P1608CXCL13 IS STRONGLY INDUCED BY RENAL ISCHEMIA REPERFUSION INJURY AND CORRELATES WITH SEVERITY OF RENAL INFLAMMATION

Background and Aims Ischemia reperfusion injury (IRI) is a strong trigger of inflammation and is tightly linked to renal allograft damage and function. CXCL13 or B lymphocyte chemoattractant (BLC) is a chemokine that controls B cell organization in lymphoid tissues and has recently been described as a biomarker for B cell involvement in acute kidney allograft rejection. Method To show, that CXCL13 is already induced by IRI alone we used renal IRI models in mice with different ischemia times and a kidney transplantation model. We measured serum CXCL13 and characterized cell infiltrates by immunohistochemistry and performed single cell RNA sequencing. Allogenic and isogenic kidney transplantation (KTX) in mice was done to evaluate these findings in the transplant setting.

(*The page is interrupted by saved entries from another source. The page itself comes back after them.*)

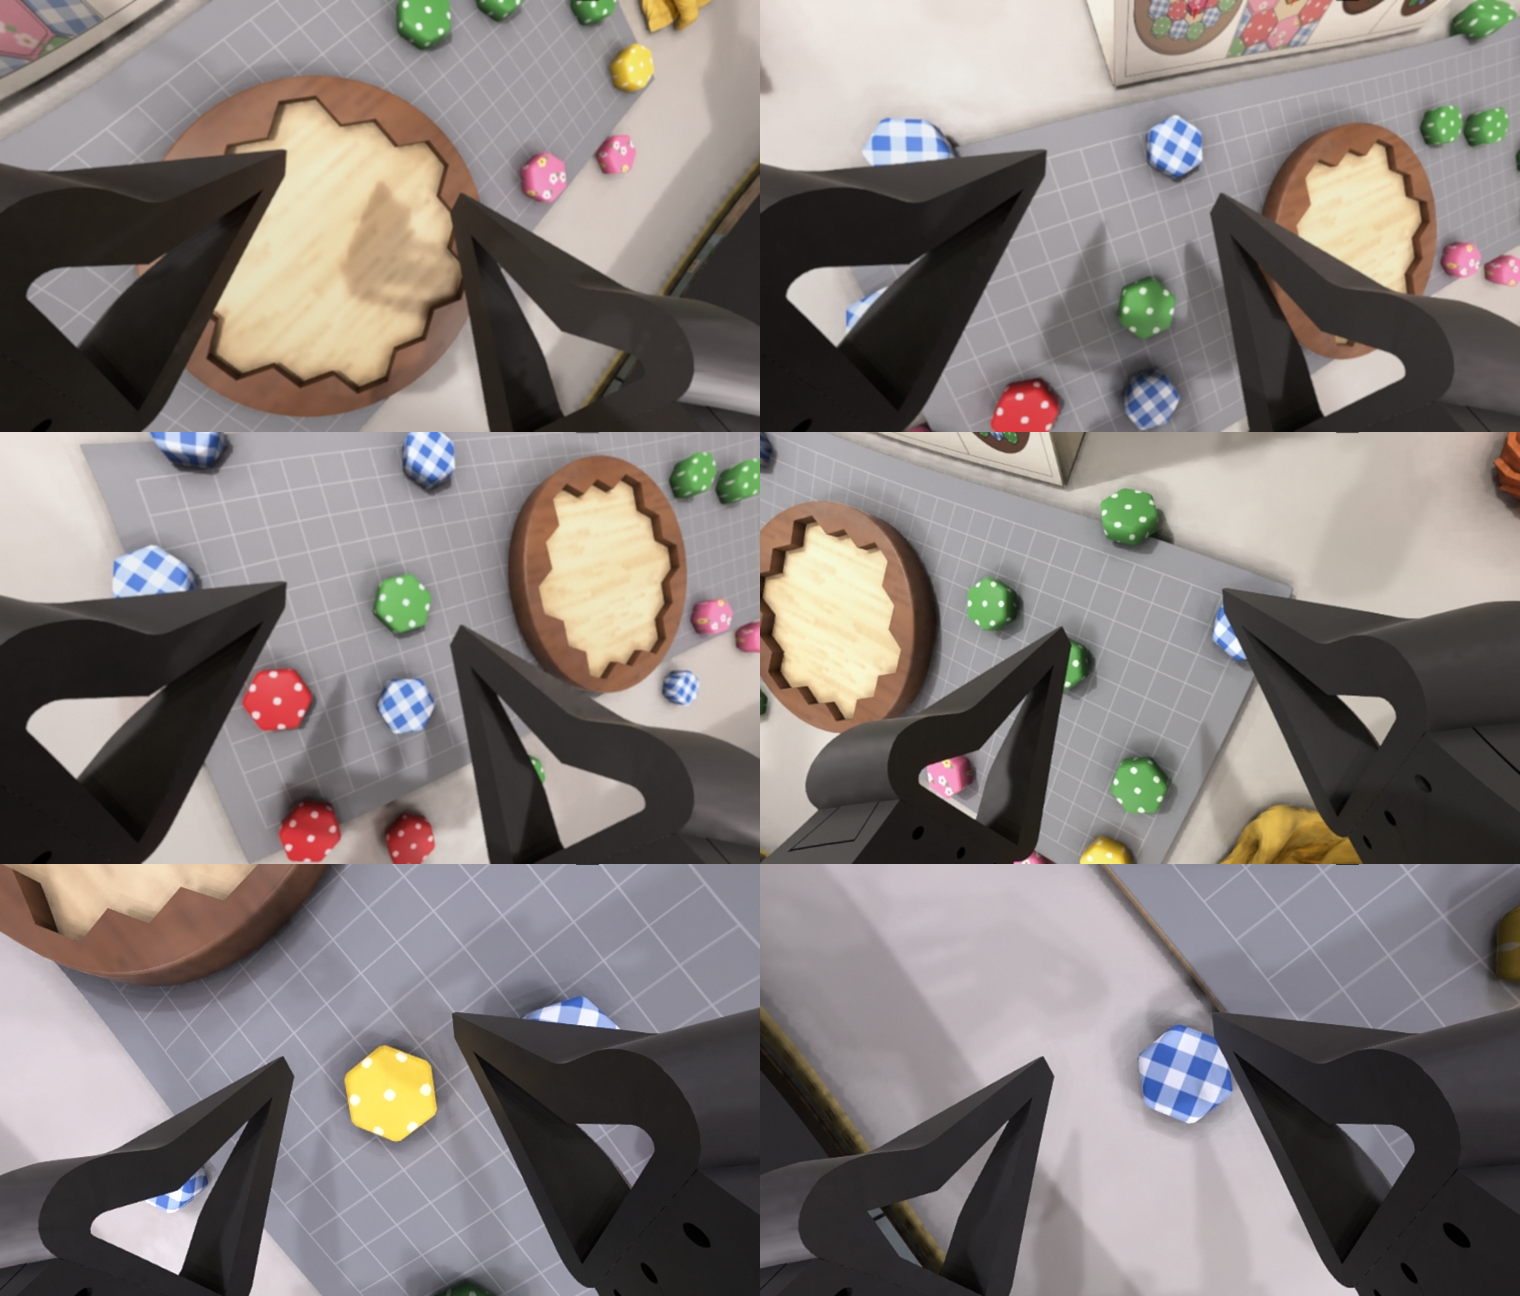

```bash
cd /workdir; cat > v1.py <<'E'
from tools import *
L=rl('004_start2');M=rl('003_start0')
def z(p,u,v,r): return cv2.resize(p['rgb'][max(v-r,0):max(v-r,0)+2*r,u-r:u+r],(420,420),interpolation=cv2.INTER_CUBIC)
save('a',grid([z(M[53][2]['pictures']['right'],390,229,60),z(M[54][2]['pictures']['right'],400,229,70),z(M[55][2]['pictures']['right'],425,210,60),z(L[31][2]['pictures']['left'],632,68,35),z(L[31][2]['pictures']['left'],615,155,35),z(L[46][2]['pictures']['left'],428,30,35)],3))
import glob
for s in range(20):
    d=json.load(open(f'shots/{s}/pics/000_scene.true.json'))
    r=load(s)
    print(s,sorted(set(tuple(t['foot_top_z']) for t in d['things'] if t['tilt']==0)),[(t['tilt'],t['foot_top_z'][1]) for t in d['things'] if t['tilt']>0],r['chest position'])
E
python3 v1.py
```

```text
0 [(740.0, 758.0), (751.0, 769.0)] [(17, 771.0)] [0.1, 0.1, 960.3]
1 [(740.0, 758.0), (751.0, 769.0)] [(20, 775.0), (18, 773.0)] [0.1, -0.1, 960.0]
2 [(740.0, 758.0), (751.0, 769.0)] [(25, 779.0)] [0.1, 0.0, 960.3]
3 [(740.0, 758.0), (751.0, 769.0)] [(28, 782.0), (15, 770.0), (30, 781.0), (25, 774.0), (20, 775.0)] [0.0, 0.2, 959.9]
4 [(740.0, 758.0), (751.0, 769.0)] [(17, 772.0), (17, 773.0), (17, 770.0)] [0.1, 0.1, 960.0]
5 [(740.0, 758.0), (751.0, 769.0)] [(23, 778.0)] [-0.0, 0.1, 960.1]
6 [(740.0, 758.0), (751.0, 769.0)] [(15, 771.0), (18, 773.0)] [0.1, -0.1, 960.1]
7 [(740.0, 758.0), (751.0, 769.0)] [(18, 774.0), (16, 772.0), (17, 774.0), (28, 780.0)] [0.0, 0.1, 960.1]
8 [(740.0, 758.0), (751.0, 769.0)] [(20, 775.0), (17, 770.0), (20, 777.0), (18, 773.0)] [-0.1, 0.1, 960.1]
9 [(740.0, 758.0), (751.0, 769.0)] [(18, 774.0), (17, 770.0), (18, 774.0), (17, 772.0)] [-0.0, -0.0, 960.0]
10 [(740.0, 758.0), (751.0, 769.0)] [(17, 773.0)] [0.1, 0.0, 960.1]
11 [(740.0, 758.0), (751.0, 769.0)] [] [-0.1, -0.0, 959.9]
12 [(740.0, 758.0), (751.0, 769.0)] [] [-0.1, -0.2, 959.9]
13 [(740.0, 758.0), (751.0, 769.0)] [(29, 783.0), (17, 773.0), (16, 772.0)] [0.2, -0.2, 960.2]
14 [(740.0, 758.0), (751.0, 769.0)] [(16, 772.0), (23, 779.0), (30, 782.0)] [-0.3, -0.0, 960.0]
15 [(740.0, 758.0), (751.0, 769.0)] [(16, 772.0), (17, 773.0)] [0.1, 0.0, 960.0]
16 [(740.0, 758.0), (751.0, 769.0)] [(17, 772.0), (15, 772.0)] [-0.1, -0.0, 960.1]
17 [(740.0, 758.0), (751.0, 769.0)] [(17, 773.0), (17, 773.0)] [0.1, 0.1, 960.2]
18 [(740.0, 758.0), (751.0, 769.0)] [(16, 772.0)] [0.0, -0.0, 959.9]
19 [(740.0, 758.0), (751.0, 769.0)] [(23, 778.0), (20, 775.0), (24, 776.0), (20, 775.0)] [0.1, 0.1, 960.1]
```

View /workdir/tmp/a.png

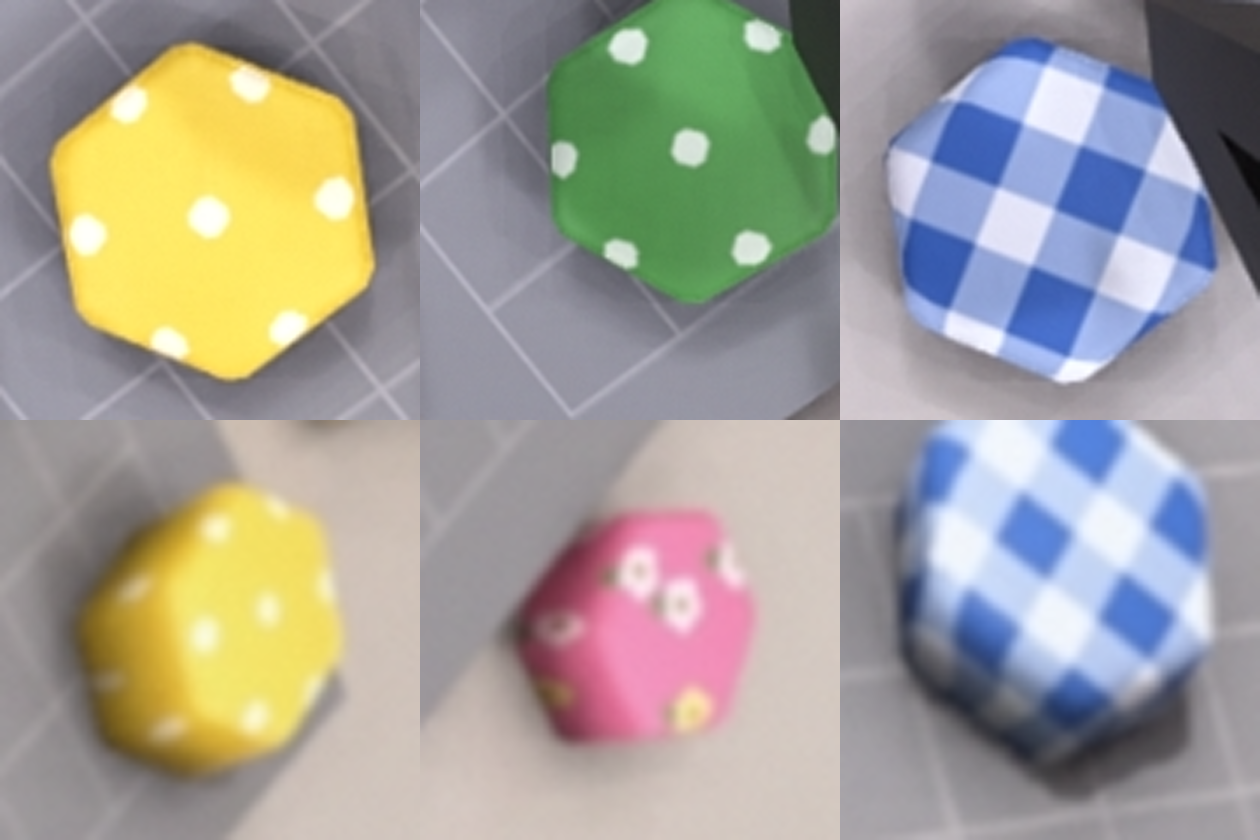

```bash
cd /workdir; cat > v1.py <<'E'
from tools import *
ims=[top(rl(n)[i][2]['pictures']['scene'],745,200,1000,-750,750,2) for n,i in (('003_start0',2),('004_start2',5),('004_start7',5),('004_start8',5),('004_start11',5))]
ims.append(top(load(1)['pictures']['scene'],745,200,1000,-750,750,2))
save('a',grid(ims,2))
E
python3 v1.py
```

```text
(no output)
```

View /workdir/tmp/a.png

Results Systemic CXCL13 levels increased within hours after surgery in a time dependent manner, both after induction of IRI and KTX. Levels of CXCL13 increased with duration of ischemia time and were higher in allogenic than isogenic transplantation with equal duration of ischemia. CXCR5, the receptor for CXCL13, is mainly expressed on B lymphocytes but also on a subset of T lymphocytes and macrophages. CXCR5 positive infiltrates were detected in IRI kidneys seven days after injury. In kidney allografts interstitial B cell infiltrates were observed as early as seven days and increased further towards three weeks after KTX. Conclusion The current findings indicate that IRI is a strong trigger of CXCL13 expression in the kidney and release into the circulation, which is followed by B lymphocyte infiltration into damaged tissue in ischemic and renal allografts.